Господин Янош вышел из калитки с другим чемоданом в руке. Он не сказал Миши ни слова, не взял у него свой чемоданчик, а только знаком велел следовать за собой.
Это было новое унижение: можно подумать, будто Миши нанялся к нему в носильщики, и к тому же господин Янош шел так быстро, что мальчик едва поспевал за ним.
Впрочем, хорошо, что этот повеса молчит, — видно, с ним приключилась какая-то беда: лицо у него, вопреки обыкновению, мрачное и озабоченное.
Миши решил, что избавится от чемодана, ни за что не потащит его на вокзал, хотя это и великая честь. Когда они подошли к коллегии, он сказал:
— Простите, пожалуйста, господин Янош, мне пора идти в пансион.
— Ну, малец, больно ты задаешься, — остановившись, посмотрел на него тот, — недавно от шести крейцеров отказался. Я дам тебе десять пенге, донесешь чемодан?
— Благодарю вас, денег я не возьму, — испуганно проговорил Миши и, закрыв лицо руками, отшатнулся, точно ему угрожала пощечина.
Господин Янош схватил его за руку, притянул к себе, оттолкнул и смерил с ног до головы свирепым взглядом.
— Чтоб тебе пусто было, злюка этакий! — прошипел он.
И, подхватив с земли чемодан, не оглядываясь, пошел к собору.
Миши несколько минут постоял, глядя ему вслед, и, взволнованный, дрожа всем телом, побежал в коллегию.
Он был недоволен собой: хоть одно слово надо было сказать этому негодяю!
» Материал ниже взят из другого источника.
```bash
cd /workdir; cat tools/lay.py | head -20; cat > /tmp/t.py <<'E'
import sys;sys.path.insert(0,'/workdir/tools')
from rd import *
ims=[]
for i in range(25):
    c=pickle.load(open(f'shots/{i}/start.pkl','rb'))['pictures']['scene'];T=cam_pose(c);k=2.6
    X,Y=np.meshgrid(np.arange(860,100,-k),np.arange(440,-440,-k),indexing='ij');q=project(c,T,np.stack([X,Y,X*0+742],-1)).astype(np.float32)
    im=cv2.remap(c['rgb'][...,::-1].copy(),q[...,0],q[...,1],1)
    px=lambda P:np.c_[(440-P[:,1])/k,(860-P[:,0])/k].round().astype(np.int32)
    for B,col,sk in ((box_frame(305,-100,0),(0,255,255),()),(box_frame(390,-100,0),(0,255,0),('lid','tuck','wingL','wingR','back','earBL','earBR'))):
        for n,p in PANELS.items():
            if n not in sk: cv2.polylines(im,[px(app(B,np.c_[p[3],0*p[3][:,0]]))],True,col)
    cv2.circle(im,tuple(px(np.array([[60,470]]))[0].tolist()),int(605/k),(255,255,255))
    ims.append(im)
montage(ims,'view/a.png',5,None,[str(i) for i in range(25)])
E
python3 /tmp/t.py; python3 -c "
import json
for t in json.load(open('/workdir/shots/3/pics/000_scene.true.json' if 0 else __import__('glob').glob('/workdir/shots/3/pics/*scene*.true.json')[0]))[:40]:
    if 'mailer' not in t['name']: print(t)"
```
Хоть одно резкое слово, а он струсил, как заяц…
Чем сейчас заняться? В коллегии делать нечего, к себе в комнату идти не хочется — там придется разговаривать с мальчиками. Миши покружил по коридорам и остановился перед черной доской, к которой обычно то и дело подбегали гимназисты: на ней вывешивали список тех, кому пришли письма.
Миши нашел в нем и свою фамилию: ему прислали по почте деньги.
Он опять задрожал, на сей раз от радости… Пошел в швейцарскую, но швейцара там не оказалось, а в соседней комнате сторожа играли в карты и громко смеялись. Миши стоял в растерянности на пороге, пока его не спросили, что ему надо.
— Мне письмо… В списке моя фамилия… Пожалуйста…
Один из сторожей встал. Громко звякая ключами, отпер шкафчик и, порывшись в нем, отдал мальчику розовый листок.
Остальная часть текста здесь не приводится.